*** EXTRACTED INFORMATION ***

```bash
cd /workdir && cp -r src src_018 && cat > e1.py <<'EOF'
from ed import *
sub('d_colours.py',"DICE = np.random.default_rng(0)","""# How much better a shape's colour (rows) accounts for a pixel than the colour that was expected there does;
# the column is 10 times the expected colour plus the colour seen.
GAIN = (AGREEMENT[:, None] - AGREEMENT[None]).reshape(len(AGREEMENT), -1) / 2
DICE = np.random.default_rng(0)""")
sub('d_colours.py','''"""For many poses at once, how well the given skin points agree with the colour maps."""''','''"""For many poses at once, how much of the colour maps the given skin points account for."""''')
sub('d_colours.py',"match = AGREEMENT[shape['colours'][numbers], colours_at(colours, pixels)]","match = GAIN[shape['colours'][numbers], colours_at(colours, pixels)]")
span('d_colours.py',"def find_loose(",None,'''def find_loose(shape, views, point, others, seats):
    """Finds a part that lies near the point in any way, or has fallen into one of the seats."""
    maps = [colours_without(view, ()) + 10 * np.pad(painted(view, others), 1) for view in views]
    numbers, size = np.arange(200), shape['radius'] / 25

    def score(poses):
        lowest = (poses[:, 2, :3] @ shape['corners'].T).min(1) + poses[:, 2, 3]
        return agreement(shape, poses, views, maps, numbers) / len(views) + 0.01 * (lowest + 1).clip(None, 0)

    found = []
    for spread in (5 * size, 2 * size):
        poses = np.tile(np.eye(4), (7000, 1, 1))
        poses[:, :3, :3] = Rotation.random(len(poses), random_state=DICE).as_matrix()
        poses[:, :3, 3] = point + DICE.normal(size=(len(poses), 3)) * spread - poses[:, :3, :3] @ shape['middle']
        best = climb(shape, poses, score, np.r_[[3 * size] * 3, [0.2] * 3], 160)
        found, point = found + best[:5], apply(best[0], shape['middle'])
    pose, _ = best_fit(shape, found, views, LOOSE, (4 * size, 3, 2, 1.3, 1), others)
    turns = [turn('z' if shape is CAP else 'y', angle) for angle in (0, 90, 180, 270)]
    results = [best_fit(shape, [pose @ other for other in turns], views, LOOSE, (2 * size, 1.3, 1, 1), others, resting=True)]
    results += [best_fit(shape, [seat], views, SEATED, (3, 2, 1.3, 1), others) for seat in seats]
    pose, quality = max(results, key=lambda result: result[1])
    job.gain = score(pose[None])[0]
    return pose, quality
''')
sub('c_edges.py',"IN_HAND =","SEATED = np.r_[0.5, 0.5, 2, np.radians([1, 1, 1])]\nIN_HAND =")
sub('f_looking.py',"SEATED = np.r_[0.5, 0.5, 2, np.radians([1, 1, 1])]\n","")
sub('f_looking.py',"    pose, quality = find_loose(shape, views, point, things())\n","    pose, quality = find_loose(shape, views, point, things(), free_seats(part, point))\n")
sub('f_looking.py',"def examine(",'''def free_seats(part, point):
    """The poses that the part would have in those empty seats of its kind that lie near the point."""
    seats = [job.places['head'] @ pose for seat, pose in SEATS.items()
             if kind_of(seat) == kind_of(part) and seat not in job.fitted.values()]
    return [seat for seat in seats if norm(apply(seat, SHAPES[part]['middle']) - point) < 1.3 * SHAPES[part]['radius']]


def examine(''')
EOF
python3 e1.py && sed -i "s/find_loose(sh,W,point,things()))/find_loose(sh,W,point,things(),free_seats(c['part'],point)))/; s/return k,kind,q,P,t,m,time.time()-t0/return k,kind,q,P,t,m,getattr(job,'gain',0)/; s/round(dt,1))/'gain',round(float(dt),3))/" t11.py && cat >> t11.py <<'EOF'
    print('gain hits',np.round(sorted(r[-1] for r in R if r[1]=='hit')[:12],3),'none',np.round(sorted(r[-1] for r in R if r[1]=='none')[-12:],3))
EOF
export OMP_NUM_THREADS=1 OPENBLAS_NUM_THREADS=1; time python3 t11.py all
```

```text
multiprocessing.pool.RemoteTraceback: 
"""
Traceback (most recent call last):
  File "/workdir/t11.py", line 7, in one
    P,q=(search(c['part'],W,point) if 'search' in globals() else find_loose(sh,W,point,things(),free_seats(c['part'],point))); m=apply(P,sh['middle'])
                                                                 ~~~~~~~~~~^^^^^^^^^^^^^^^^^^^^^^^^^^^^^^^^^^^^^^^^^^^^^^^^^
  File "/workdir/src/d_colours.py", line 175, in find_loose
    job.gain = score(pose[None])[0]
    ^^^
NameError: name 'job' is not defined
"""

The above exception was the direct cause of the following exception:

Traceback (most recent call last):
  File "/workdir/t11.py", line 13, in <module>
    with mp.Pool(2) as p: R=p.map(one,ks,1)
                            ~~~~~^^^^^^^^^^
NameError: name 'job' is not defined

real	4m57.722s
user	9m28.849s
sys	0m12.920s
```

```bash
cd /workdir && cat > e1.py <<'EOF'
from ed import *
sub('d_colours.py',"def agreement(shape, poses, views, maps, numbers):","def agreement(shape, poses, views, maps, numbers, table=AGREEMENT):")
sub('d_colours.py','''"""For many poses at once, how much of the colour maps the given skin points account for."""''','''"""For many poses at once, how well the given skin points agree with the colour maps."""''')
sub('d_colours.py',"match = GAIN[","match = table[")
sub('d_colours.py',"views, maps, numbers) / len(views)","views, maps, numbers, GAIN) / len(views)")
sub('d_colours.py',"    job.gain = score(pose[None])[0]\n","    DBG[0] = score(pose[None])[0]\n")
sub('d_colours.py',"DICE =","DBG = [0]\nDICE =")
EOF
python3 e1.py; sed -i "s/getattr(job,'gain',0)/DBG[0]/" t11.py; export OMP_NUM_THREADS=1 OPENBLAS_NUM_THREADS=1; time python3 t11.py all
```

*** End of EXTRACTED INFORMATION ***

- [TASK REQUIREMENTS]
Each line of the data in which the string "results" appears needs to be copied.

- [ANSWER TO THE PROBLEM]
    results = [best_fit(shape, [pose @ other for other in turns], views, LOOSE, (2 * size, 1.3, 1, 1), others, resting=True)]
    results += [best_fit(shape, [seat], views, SEATED, (3, 2, 1.3, 1), others) for seat in seats]
    pose, quality = max(results, key=lambda result: result[1])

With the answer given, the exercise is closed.